And finally, you have the Clugston case. In that one, Carney gave
immunity to a man named Jessie Ziegenhagen in the 1981 murder case of
Bryce Waldman. Ziegenhagen testified against Clugston, who was
convicted and sent to prison, where he said he was raped and contracted
HIV.
In 1994, information came to light that Ziegenhagen may have actually
committed the crime. Ziegenhagen was already dead, a murder victim
himself, so there was no new trial. Then-Gov. Lawton Chiles granted
clemency to Clugston.
Clugston went to trial not once but three times, with Carney overseeing
the first two that ended with hung juries. Carney didn't preside over
the third in which Clugston was convicted.

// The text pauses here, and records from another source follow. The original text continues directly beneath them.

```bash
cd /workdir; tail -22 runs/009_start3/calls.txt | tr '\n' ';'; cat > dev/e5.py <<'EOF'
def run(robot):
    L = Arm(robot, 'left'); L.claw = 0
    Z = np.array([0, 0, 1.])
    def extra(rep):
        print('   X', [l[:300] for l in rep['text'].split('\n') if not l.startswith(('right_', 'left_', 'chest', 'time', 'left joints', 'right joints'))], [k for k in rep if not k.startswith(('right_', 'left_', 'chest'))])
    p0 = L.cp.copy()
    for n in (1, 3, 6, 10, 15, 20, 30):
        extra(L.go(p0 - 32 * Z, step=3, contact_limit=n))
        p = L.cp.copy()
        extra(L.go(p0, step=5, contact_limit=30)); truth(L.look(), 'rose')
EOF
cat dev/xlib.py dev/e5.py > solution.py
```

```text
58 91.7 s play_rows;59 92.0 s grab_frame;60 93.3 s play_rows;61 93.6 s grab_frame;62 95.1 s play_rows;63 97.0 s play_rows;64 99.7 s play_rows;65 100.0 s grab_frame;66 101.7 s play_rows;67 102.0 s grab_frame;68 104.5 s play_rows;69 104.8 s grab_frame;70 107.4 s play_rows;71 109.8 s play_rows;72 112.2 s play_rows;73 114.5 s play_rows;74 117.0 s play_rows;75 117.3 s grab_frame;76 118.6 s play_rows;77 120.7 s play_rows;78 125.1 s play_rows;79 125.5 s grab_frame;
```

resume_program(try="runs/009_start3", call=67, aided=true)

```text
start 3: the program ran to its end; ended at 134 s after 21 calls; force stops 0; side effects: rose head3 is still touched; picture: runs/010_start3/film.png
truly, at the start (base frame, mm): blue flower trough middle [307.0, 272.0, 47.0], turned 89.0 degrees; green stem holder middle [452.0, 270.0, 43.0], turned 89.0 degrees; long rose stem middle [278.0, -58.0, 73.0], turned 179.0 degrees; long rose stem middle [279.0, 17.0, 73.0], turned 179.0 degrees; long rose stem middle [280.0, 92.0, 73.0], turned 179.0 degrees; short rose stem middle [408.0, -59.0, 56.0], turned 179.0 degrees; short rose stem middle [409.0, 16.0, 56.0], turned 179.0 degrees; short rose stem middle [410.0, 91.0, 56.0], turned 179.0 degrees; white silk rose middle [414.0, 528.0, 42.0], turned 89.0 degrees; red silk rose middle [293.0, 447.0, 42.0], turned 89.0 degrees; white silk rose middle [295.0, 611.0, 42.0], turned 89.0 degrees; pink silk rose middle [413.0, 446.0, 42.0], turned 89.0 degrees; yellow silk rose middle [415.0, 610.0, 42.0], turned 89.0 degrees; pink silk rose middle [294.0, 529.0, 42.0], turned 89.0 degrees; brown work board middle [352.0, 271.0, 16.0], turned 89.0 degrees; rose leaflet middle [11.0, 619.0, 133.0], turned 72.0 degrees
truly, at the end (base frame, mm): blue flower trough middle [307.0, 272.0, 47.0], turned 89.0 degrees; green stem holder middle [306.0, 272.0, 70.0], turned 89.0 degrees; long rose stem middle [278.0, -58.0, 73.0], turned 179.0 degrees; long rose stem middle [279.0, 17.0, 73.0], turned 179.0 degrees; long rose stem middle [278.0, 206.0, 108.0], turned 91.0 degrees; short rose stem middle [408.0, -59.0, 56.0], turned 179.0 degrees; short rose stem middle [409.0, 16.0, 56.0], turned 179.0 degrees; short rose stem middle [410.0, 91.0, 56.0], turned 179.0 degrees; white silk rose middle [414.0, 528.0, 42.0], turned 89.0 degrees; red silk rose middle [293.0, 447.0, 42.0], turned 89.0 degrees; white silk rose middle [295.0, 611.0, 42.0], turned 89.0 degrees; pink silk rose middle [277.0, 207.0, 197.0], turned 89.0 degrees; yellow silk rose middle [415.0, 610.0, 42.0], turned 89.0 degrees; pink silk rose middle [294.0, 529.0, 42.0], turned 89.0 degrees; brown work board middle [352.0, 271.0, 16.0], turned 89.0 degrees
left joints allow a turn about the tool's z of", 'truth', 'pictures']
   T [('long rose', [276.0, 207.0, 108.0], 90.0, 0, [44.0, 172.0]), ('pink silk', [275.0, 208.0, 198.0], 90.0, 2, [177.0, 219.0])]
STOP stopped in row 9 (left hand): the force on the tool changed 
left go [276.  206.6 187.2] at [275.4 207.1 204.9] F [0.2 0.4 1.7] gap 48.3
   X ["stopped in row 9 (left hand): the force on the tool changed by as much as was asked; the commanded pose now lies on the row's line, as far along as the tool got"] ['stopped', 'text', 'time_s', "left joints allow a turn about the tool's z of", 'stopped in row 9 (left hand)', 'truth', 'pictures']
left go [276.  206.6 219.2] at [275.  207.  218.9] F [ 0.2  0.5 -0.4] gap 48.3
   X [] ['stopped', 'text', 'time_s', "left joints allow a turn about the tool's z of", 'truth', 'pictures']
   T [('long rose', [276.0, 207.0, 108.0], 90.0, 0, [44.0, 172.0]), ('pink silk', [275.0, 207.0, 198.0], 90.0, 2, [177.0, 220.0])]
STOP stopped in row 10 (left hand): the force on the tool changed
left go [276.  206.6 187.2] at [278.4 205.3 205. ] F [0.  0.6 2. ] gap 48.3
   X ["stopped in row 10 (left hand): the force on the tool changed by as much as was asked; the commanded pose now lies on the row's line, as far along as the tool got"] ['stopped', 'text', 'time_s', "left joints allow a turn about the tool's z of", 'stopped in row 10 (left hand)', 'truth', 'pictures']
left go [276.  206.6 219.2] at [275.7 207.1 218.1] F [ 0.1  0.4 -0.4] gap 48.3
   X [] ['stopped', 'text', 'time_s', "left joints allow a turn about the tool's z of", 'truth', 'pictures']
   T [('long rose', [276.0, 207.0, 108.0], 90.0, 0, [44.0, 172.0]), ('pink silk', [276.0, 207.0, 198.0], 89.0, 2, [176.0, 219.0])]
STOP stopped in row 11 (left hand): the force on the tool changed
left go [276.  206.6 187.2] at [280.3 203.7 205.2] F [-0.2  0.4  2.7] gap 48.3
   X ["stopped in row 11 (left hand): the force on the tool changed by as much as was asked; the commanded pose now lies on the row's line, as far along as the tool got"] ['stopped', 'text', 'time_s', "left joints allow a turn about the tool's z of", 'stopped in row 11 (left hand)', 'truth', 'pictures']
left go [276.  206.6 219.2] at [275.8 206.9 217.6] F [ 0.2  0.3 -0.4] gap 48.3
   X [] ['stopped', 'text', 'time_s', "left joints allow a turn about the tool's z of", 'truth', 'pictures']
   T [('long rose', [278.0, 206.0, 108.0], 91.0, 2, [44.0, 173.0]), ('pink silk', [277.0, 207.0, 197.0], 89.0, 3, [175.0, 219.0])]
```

Carney was prosecutor at
trial for Caravella but not Smith. The trial prosecutor for Frank Lee
Smith was William Dimitrouleas, who told the jury in closing arguments
that the Smith trial was a "fair American trial." Dimitrouleas is now a
veteran federal judge.
Hopefully Caravella will escape Frank Lee Smith's fate -- death in
prison -- and will soon see freedom. For any hope of that, he can thank
Broward County Chief Public Defender Diane Cuddihy, who fought hard for
the DNA tests. Sun-Sentinel reporter Paula McMahon gives her newspaper
some of the credit too by pointing out that the Sentinel referred
Caravella's brother to the Public Defender's Office back in 2001.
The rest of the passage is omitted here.